Wobec braku wiarygodnych informacji dostarczanych przez media, w Tadżykistanie pojawiają się plotki dotyczące szefa bezpieczeństwa Saimmina Jatimowa, który prowadzi służby bezpieczeństwa od 2010 roku.
Plotki skupiają się na rzekomych planach rządzącego reżimu, by odsunąć na bok potężnego szefa Państwowego Komitetu Bezpieczeństwa Narodowego. 67-letni Jatimow jest najstarszym członkiem rządu i od 2010 roku stoi na czele GKNB, głównego narzędzia reżimu.
W rzeczywistości plotka głosi, że mogło się to już stać. Jatimowa nie było widać na publicznych wydarzeniach od około 9 lutego, co dodało oliwy do ognia.

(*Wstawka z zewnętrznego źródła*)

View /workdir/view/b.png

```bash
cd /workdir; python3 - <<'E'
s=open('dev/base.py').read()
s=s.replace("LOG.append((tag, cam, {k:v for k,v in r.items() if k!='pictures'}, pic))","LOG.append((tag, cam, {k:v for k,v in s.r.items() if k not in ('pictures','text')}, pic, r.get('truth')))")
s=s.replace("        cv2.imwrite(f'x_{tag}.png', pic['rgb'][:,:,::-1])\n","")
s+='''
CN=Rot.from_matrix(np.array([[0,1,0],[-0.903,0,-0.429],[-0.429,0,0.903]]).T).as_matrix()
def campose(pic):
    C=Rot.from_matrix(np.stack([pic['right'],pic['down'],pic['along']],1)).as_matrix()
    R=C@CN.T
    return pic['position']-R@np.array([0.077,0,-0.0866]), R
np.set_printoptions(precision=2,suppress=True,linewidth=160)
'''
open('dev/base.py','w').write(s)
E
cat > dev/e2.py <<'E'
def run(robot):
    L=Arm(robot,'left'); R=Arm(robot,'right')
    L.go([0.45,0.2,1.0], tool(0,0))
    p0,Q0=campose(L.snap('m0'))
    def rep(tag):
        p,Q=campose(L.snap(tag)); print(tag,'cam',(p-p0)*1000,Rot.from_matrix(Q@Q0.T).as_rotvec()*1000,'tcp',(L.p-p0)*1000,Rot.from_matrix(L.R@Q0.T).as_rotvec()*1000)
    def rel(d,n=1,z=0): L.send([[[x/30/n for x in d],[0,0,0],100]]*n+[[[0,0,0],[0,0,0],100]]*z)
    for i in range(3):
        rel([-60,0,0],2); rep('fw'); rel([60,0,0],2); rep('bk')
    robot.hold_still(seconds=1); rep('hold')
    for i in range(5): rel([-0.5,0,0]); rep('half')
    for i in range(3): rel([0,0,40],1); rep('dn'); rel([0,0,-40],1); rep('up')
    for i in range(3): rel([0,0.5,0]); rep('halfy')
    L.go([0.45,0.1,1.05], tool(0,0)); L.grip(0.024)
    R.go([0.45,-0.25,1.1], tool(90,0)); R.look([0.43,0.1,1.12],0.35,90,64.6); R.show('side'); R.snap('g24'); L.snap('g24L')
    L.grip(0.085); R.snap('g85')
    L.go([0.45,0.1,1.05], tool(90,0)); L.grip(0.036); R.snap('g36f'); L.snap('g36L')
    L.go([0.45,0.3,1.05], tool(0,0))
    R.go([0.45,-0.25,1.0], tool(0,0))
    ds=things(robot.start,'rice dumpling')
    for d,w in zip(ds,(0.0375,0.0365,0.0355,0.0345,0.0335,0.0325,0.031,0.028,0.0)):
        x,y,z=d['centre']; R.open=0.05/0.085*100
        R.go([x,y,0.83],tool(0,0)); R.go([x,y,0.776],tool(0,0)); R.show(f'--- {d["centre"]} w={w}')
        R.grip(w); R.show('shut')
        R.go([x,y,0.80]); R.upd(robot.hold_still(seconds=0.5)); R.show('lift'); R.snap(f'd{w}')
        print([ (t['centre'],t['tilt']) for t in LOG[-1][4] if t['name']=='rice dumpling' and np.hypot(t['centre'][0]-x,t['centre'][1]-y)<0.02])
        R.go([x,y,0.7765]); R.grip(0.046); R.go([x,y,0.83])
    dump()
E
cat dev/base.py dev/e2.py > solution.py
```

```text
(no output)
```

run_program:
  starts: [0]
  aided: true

Urzędnicy odmawiają potwierdzenia lub zaprzeczenia twierdzeniom, że Jatimow został usunięty.
Dwie biografie
Jatimow jest postacią tajemniczą. Według jednego z opisów, który znajdował się na rządowych stronach internetowych do 2020 roku, w połowie lat 70. ukończył studia na Państwowym Uniwersytecie Pedagogicznym w Kulob i został nauczycielem języka tadżyckiego i literatury w gimnazjum w swojej rodzinnej dzielnicy Farhor. We wczesnych latach osiemdziesiątych, jak głosi ta oficjalna narracja, dostał się do samorządu lokalnego i pracował do 1992 roku jako szef komitetu wykonawczego okręgu Farhor. W połowie lat 90. zrobił swój pierwszy duży skok w karierze w Ministerstwie Spraw Zagranicznych. I tak dalej, aż dostał swoją obecną pracę.
Druga wersja stwierdza, że w 1980 roku ukończył studia na akademii KGB w Mińsku, ówczesnej stolicy Białoruskiej Socjalistycznej Republiki Radzieckiej. Podobno w latach 1981-1989 pracował w KGB i działał w tadżyckim mieście Khorog, stolicy Regionu Autonomicznego Górny Badachszan (GBAO).
W ostatnich dwóch latach istnienia Związku Radzieckiego pełnił funkcję zastępcy szefa KGB w Duszanbe. A potem, gdy nadeszła niepodległość, nadal zajmował ważne role w aparacie służb bezpieczeństwa. Jatimow jest być może ostatnim żyjącym członkiem tak zwanego klanu Farhor, który dołączył do najwyższych szczebli rządzącej elity, kiedy prezydent Rahmon doszedł do władzy na początku lat 90. XX wieku. Rodzina Rahmona pochodzi z miasta Dangara, które leży około 80 kilometrów na północ od Farhor, które z kolei leży na północ od granicy z Afganistanem.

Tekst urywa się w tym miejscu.